At that moment, as if in answer to an unuttered prayer, a strange thing happened. A golden light shone across the water. A golden disk appeared on the horizon.

“The moon! Thank—thank God!” Tillie’s tone was reverent.

“The moon, yes,” said Florence. “It usually rises.”

“But can’t you see? It’s not rising behind water, but trees. That’s Goose Island over there. It’s three miles from the mainland.”

“What’s Goose Island?”

“It’s where we go fishing through the ice in winter.”

“Anybody live there?”

“No.”

“Any cabins?”

“No.”

“Then—”

Florence stopped herself. She was about to say that outside a cabin, with no fire, drenched to the skin, they would be chilled to death, when a voice seemed to whisper, “One thing at a time. Only one.”

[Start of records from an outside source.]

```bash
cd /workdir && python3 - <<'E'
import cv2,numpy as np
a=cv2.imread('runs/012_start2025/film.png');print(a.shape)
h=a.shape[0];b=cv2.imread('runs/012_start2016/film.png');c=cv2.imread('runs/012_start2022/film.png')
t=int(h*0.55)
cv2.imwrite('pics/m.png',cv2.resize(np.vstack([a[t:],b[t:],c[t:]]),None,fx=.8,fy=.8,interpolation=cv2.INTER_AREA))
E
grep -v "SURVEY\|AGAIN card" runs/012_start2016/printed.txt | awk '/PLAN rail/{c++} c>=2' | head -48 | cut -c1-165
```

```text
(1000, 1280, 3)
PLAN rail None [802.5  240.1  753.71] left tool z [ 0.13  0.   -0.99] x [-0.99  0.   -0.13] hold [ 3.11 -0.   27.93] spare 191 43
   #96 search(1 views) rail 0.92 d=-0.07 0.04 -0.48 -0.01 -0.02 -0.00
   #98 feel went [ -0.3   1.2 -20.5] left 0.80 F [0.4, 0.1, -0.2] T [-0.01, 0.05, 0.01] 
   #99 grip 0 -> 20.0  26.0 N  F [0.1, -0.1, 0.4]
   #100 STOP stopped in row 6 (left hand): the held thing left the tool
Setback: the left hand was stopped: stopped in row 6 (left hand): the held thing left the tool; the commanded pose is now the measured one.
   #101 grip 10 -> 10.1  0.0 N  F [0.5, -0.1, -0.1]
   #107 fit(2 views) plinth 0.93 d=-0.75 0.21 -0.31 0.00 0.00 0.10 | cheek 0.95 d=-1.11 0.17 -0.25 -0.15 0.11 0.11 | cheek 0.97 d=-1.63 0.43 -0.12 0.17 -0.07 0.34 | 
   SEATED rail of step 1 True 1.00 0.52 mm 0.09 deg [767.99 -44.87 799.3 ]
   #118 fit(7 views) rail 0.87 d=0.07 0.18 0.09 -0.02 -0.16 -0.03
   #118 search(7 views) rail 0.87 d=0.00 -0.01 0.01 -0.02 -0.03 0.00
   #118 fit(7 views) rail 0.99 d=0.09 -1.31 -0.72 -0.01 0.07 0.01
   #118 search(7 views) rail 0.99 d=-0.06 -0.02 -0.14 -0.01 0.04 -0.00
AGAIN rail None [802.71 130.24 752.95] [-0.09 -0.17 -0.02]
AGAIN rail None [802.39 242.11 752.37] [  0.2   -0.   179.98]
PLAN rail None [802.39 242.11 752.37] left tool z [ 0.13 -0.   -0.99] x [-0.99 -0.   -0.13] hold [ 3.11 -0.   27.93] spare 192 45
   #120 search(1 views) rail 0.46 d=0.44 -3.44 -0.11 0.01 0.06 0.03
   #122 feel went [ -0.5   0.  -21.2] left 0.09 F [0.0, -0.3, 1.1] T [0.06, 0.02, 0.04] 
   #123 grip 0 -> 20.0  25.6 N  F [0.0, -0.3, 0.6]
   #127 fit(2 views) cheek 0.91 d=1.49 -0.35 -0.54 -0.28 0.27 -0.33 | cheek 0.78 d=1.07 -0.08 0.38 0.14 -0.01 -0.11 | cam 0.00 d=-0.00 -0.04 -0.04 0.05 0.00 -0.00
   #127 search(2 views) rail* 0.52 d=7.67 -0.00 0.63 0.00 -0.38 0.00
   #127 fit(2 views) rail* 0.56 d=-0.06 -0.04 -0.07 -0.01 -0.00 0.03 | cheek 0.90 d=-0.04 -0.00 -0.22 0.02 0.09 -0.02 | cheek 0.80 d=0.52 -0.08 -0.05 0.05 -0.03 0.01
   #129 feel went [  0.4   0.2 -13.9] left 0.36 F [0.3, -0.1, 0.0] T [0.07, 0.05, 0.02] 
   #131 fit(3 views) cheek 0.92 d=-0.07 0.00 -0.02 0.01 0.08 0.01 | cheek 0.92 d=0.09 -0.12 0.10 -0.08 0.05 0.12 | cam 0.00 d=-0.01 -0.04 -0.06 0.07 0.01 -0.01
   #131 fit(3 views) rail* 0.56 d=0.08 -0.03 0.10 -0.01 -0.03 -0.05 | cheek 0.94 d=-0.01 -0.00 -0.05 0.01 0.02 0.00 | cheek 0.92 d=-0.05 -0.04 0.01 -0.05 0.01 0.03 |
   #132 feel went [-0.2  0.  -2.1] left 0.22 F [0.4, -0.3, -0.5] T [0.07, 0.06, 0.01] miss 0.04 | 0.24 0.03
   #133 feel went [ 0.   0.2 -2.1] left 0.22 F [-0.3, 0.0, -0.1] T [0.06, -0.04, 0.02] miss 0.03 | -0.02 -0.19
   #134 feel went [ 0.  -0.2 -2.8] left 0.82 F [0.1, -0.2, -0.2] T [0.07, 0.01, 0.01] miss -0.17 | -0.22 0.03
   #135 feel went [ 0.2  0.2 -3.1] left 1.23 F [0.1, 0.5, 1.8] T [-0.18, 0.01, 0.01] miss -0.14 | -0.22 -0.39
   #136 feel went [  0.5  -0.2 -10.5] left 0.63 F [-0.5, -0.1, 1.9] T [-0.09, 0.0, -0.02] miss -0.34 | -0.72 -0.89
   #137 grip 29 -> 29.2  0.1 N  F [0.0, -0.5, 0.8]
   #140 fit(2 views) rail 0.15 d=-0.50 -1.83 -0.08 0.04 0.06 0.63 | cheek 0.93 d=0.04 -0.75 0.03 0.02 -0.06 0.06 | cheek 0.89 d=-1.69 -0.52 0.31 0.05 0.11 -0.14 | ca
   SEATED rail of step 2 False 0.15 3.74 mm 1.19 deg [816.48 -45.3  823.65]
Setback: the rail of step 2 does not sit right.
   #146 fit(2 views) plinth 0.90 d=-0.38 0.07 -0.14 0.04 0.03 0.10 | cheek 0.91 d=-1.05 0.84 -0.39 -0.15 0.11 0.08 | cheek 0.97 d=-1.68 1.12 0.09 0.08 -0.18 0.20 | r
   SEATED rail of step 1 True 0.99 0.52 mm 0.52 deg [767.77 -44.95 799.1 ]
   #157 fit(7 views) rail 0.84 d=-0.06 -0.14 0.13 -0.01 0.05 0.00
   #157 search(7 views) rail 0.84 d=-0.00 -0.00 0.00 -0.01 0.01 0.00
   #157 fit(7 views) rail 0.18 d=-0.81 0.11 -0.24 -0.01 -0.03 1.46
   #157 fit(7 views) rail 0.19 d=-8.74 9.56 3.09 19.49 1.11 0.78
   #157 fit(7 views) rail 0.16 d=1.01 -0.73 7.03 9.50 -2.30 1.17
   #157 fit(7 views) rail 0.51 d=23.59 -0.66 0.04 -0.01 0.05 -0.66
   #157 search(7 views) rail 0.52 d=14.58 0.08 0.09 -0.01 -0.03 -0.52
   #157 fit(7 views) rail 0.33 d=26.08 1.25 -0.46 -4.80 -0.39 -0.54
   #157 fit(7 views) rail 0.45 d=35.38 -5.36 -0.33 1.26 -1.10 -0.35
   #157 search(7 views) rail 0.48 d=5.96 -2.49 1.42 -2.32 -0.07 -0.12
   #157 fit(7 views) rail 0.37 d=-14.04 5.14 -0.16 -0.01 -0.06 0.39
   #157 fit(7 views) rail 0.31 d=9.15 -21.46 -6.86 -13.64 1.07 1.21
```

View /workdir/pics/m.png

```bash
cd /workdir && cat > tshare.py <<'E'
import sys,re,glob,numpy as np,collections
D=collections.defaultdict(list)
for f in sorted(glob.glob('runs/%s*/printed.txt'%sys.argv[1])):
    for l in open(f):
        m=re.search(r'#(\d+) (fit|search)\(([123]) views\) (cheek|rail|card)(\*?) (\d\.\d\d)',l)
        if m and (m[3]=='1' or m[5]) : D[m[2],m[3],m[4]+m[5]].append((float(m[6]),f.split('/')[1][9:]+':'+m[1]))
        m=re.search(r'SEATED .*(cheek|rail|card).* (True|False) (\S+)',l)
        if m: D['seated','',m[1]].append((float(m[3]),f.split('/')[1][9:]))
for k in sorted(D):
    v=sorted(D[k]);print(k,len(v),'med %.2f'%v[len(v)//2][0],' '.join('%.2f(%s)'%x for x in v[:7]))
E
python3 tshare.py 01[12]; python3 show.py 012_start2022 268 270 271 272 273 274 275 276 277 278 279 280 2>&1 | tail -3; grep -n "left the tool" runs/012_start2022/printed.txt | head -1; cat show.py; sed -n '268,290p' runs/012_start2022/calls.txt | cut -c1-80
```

“We’ll swim for it,” she said quietly. “How far do you think it is?”

“Two miles, perhaps.”

Two miles! Her heart sank.

“But the wind and waves are with us. We’ll make it.”

“The winds and the waves obey Thy will,” rang through Florence’s ears. “Yes,” she replied, “we will make it.”

For a long time there was no sound save the dip-dip of their strong arms and the occasional swirl of a whitecap as it broke near them.